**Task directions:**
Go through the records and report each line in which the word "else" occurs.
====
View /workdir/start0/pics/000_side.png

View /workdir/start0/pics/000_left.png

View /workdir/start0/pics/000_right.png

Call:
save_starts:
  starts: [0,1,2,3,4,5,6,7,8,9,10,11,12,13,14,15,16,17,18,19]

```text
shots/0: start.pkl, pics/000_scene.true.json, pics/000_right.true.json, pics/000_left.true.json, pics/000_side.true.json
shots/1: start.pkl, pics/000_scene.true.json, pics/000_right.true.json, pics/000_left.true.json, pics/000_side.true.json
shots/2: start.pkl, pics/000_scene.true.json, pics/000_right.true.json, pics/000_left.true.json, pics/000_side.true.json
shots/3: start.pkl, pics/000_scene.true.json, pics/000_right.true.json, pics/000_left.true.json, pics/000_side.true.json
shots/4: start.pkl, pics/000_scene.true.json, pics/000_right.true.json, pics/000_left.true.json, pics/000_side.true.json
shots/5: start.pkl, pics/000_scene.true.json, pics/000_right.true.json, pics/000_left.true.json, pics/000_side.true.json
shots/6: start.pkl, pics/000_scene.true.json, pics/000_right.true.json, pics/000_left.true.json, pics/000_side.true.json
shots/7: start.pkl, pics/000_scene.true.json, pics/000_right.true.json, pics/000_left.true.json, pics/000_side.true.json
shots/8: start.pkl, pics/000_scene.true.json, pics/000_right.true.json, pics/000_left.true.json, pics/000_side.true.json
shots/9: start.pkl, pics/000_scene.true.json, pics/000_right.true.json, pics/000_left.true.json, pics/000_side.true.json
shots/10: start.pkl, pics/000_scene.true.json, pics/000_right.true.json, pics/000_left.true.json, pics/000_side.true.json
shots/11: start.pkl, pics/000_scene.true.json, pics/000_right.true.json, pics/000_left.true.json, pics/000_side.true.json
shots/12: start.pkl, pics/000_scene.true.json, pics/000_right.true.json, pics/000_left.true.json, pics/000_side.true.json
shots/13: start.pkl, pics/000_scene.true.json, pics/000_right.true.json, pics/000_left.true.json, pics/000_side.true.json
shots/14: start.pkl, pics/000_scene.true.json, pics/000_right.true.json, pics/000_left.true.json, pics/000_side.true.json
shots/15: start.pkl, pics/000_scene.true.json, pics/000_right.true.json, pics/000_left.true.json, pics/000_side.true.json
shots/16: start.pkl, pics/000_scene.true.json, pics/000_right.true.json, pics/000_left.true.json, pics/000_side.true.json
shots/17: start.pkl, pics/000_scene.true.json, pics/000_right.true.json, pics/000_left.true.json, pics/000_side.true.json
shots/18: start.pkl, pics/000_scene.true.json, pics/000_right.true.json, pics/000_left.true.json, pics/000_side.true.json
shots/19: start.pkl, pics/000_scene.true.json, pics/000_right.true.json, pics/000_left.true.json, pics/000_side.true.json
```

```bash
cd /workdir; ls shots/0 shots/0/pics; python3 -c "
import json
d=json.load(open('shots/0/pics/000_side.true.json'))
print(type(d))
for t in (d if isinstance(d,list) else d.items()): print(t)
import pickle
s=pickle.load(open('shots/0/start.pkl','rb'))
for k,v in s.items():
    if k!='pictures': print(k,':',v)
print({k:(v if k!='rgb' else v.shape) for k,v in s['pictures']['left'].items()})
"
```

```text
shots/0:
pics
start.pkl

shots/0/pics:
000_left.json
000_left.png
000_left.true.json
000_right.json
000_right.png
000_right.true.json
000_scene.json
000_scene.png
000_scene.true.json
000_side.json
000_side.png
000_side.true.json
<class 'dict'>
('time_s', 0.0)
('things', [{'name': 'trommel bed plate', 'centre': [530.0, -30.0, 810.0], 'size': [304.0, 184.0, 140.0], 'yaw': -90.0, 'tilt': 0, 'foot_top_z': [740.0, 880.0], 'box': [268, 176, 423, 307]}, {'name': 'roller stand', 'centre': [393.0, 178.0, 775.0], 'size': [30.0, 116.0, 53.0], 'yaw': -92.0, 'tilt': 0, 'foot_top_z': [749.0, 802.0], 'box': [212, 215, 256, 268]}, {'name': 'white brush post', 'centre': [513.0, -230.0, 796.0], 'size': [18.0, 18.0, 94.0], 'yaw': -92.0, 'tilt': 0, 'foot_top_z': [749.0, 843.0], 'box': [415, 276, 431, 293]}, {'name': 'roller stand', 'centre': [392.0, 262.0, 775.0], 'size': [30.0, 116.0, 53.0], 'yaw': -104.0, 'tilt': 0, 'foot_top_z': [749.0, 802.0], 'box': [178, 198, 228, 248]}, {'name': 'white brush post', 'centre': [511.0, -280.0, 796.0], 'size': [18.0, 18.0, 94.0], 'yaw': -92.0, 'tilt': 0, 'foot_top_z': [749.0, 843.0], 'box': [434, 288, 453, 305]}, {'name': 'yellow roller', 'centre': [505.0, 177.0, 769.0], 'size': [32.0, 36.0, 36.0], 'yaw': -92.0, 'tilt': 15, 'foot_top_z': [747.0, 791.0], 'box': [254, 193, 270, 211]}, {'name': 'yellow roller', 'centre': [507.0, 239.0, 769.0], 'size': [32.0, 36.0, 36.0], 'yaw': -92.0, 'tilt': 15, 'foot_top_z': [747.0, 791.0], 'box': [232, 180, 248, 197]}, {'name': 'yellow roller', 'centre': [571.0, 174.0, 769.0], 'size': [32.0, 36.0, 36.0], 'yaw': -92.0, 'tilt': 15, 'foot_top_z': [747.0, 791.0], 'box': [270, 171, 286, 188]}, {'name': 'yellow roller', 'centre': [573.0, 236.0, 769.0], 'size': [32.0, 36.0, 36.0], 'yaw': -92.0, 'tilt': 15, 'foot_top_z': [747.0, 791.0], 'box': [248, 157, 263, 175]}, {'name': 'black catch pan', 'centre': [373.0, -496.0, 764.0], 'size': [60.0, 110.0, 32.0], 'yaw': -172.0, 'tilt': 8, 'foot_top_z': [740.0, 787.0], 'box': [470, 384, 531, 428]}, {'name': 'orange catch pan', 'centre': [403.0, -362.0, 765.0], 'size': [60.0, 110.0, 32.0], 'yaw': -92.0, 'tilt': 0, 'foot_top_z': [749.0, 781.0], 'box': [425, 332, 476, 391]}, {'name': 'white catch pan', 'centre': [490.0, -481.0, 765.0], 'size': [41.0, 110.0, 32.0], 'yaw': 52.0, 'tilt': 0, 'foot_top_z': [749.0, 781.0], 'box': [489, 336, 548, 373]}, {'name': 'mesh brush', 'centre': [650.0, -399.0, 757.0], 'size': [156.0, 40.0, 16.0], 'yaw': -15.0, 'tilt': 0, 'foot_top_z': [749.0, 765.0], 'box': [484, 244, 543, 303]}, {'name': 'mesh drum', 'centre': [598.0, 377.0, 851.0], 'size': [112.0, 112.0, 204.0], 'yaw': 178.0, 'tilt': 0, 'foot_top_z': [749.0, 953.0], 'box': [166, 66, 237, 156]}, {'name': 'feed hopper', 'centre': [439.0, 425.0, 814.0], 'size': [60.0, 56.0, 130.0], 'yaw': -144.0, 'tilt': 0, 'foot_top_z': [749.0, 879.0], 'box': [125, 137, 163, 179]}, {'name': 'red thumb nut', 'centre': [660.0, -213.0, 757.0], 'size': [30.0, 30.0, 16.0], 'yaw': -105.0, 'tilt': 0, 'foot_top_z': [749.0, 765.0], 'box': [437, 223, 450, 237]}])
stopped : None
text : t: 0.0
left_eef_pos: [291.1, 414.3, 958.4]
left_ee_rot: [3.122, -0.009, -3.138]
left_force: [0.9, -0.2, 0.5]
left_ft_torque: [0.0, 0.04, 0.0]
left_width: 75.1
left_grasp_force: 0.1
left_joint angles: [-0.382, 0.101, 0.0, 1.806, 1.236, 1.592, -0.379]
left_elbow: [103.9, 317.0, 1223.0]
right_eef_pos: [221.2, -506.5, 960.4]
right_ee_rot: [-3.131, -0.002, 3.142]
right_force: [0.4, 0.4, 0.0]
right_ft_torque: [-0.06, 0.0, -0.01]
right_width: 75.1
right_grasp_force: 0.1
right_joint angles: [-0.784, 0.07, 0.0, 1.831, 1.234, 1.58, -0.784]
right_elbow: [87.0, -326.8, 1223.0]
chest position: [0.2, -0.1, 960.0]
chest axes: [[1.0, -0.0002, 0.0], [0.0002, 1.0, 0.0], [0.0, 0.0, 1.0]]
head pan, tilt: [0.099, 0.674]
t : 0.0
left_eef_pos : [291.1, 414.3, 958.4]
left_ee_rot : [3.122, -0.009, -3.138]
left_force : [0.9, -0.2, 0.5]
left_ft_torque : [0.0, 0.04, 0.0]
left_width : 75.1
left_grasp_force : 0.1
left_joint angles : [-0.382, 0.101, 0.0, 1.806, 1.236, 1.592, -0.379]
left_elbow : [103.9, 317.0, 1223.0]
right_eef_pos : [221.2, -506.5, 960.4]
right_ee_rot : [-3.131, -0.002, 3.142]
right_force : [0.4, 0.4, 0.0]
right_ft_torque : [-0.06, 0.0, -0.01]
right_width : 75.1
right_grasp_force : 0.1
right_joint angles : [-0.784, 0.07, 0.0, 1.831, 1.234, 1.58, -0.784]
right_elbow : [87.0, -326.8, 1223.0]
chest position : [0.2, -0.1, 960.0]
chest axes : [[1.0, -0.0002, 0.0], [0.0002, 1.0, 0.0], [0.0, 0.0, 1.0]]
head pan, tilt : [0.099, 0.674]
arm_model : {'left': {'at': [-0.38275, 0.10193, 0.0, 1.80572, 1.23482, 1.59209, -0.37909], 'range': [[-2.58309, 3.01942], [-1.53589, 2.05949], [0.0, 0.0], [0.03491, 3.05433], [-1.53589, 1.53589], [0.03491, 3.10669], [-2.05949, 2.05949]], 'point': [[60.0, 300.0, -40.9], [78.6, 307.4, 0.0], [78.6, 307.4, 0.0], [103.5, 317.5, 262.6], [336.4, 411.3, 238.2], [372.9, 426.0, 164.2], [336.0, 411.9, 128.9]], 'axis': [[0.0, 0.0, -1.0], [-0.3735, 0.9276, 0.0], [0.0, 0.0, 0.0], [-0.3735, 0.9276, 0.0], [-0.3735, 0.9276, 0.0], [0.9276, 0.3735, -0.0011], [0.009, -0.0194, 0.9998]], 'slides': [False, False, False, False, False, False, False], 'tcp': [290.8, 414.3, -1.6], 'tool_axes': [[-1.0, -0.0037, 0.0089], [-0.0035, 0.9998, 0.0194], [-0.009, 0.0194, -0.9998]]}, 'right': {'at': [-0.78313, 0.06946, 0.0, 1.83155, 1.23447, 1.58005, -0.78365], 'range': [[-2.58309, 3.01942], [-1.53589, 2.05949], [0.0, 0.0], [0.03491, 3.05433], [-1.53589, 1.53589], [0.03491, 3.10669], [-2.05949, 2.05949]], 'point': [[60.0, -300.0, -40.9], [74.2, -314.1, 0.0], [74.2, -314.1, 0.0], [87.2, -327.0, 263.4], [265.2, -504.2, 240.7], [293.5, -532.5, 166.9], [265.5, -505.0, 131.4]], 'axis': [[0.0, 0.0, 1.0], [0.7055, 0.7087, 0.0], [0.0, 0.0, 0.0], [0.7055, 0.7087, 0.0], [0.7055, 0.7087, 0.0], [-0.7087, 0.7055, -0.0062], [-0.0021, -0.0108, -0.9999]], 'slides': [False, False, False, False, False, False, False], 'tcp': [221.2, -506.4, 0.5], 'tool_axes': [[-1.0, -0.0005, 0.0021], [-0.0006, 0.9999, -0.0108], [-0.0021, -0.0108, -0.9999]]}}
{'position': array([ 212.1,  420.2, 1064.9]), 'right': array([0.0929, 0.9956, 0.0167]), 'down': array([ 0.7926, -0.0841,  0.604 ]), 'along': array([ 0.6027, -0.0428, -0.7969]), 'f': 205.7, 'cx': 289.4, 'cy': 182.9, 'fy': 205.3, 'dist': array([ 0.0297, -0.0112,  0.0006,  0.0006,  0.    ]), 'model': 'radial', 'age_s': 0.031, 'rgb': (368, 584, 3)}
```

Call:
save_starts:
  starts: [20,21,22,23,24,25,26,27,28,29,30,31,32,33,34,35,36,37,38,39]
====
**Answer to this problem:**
for t in (d if isinstance(d,list) else d.items()): print(t)
print({k:(v if k!='rgb' else v.shape) for k,v in s['pictures']['left'].items()})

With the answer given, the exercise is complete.